Then it suddenly dawned on me: the smell was unmistably marijuana. This was the seventies, and I wasn't born yesterday))). Perhaps a car had driven past with someone smoking a joint, I thought. I stepped out into the evening light. All was quiet except for an early cricket or two testing their signals. The smell of marijuana was stronger. Could it be coming from the barn, I wondered? Where were the kids? I stepped off the porch and walked toward the barn, fifty yards away.

"Hi fellas," I said to my son and his pal who lived down the road. If you, dear reader, know only one thing about farm life you need to know that any type of fire in a country barn is --and always has been absolutely ver boten. This is true in every country in the world. And every child who ever lived on a farm knows this. So when these two farm boys saw me staring at them, caught not only holding a lighted joint in hand, but holding a lighted joint in their hand in the barn, their eyes almost bugged out of their heads and they gasped in unison. One threw the marijuana cigarette onto the dirt floor and ground it out vigorously with his shoe.

"Dad!" my son gurgled,"it's not what you think!" he said. "We were not smoking it. We were just trying it out!"

"John," I said, calmly, to the neighbor boy, you can go home now. He glanced quickly at ST and ran out.

"Let's go," I nodded my head toward the house.

"I didn't ---,"

"Be quiet," I said, now pointing to the kitchen chair. "Sit there." My brain was spinning. What should I do? I knew that this was another crucial point in my son's life. Like the "kids smoking" incident before (see archives) I would have to handle this in a way that would, hopefully, teach him that smoking marijuana was not okay. My thinking was that if he could learn a hard lesson now it might save him from a future of addiction to drugs later.

HERE IS HOW I HANDLED IT

I called the other kids to the kitchen and we all sat down at the table. No doubt they could sense an air of trouble in the room. I nodded toward ST and said, "He has decided that he wants to smoke marijuana, what do you think of that?"

All eyes were big and round.
You could have heard a pin drop!
Nobody moved.

"It's against the law to smoke marijuana, as you know," I began my speech. "ST here, is trying to get into trouble with the Law. But because we are in this particular family, our rule is that when one of us gets into trouble we are all in trouble together. Because not one of us will ever have to be in trouble by ourselves. We'll always stand with each other."

Heads nodded their understanding of our unwritten family "constitution."

"So if ST wants to smoke marijuana, we are all going to smoke marijuana!" I turned and walked out of the silent kitchen and came back right away with a small baggie, my own personal stash.

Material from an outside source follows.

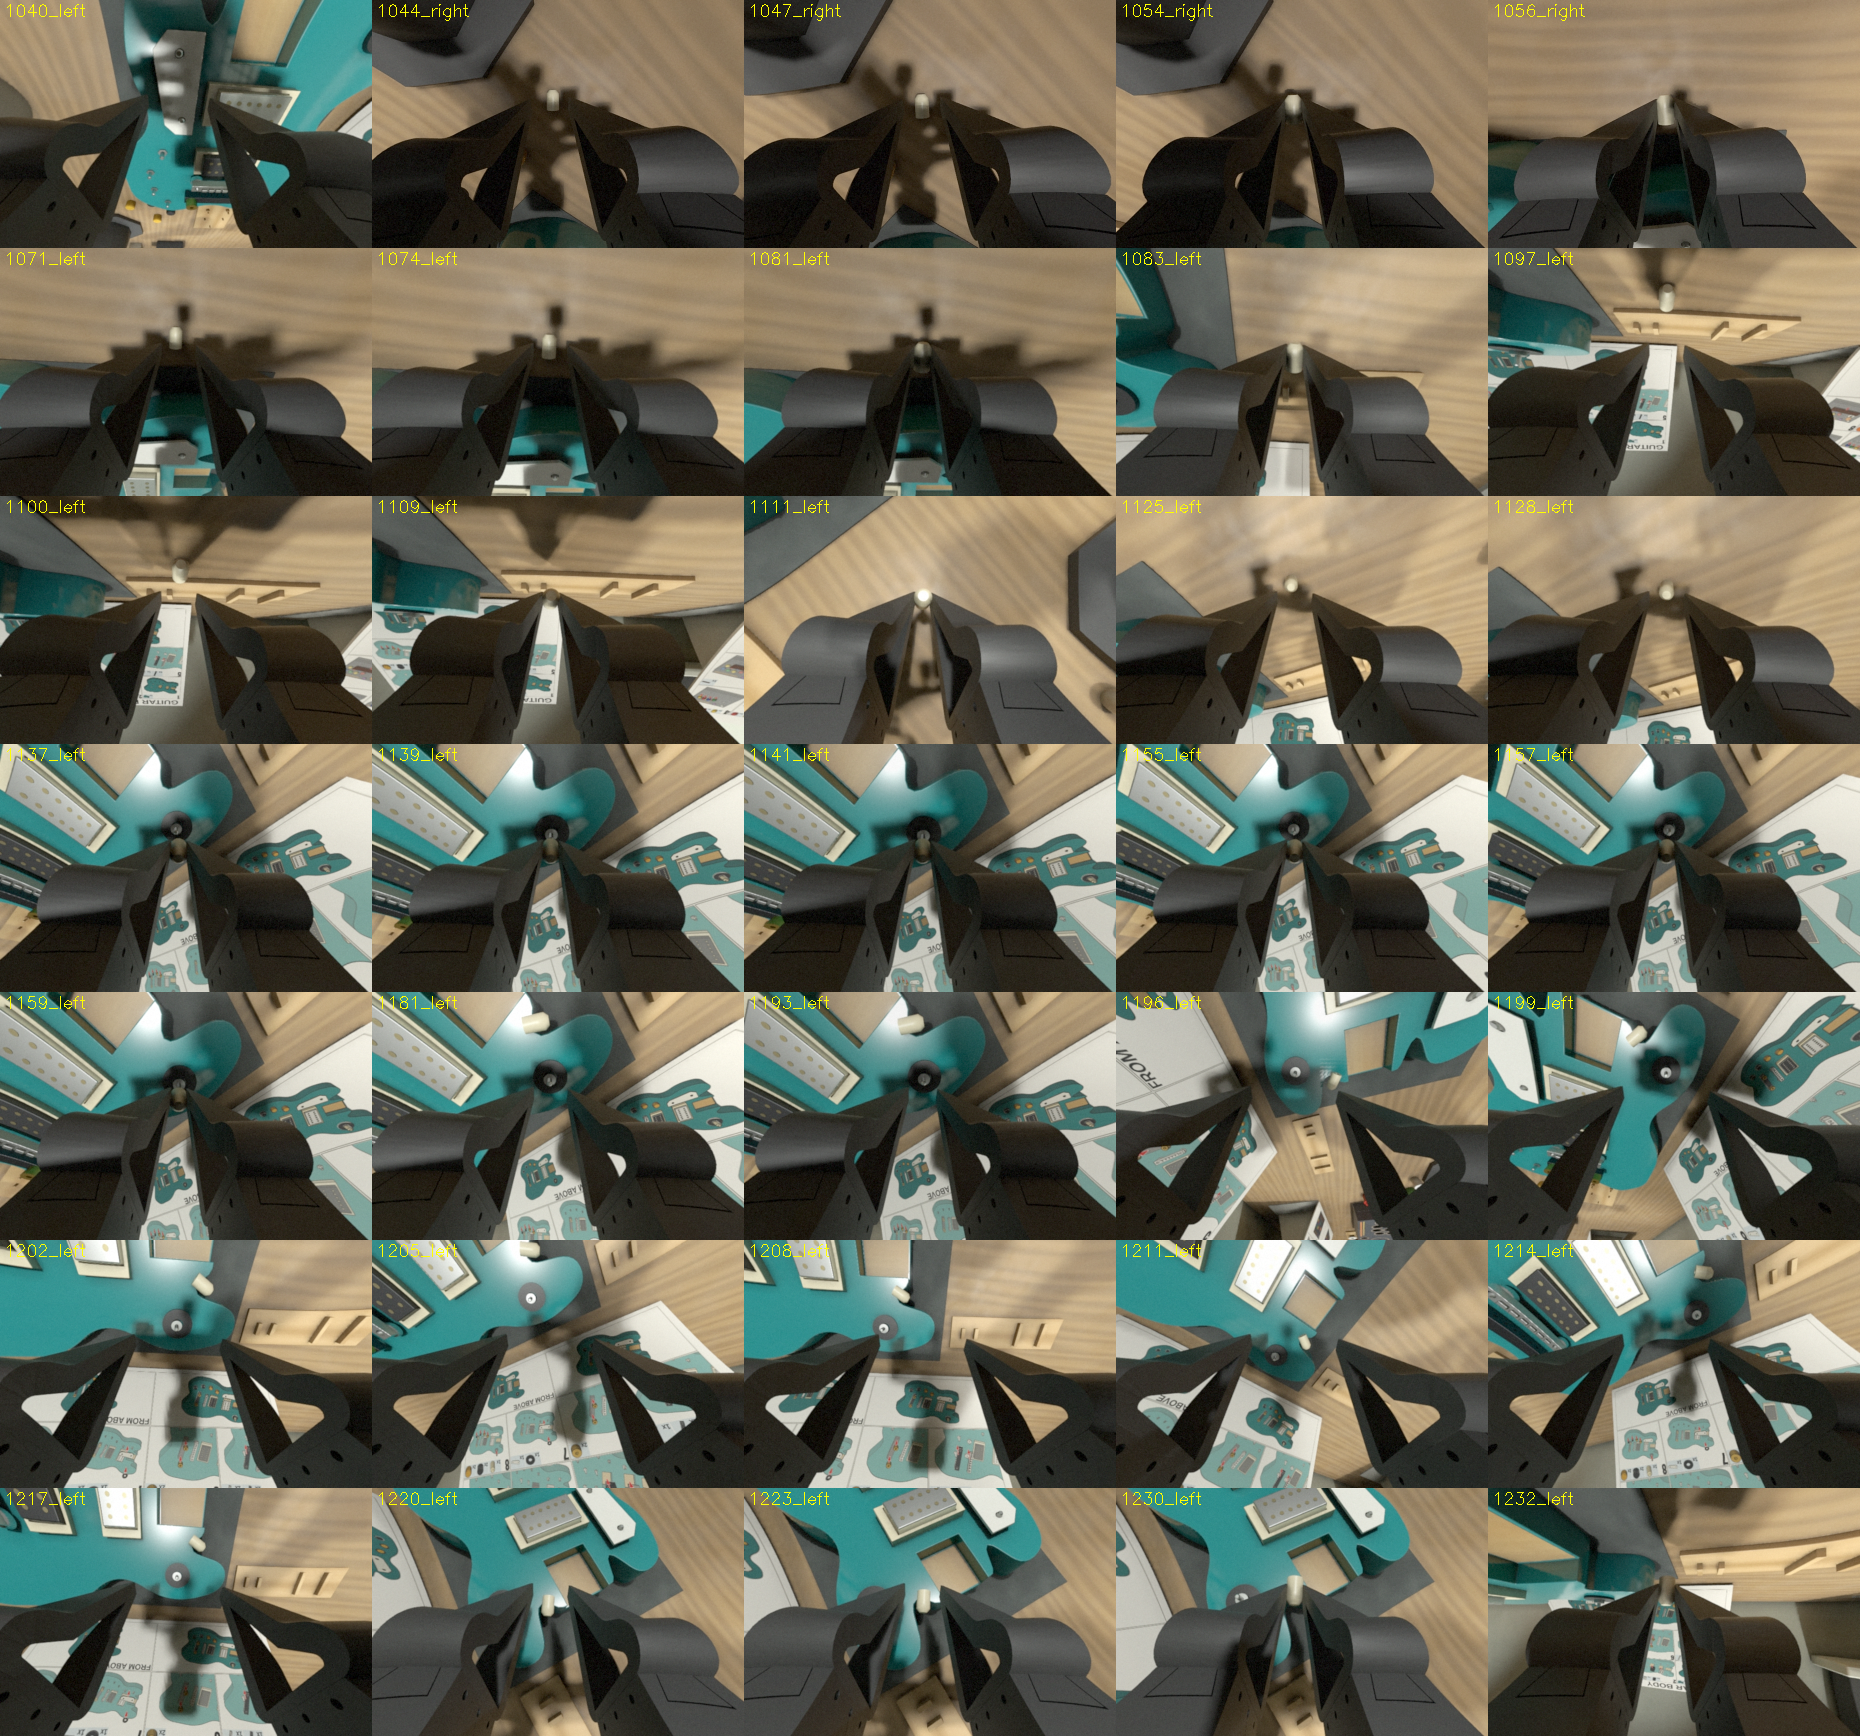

I sat down and silently rolled a joint. The kids looked at each other in dismay. I lit it and took a little drag.

"So here is the deal," I announced, "from now on it is okay for all of us to smoke marijuana! What do you think of that?"

"I'm not going to," said CL, the oldest.
"Me neither," said SL.
All heads were nodding in agreement with the older sister.

"Oh yes we will," I assured them. "Because if one of us gets in trouble for smoking marijuana we allll get in trouble for it," I repeated. "And here is the deal," I continued. "Any time one of you wants to smoke marijuana, it is going to be okay from now on, --but the deal is that we will all smoke it TOGETHER right here at the kitchen table.

"You can't smoke it with your friends and you can't smoke it away from this kitchen table. And if any one of you ever tells a teacher at school or ANYONE ELSE that I let you smoke marijuana, I will deny it completely. And who do you think they will believe? You or me?

"And furthermore, if anyone ever tells another human person about this deal we have in our family, you will alllll be grounded from everything except going to school, --until you are eighteen years old.

"That means grounded from visiting friends.
"Grounded from movies.
"Grounded from friends coming here.
"Grounded from EVERYTHING FOREVER
"until you are eighteen years old and you move out."

The youngest started to cry.
"Hush that!" I ordered. "ST is in trouble here and we're not going to have him be in trouble alone." She stopped.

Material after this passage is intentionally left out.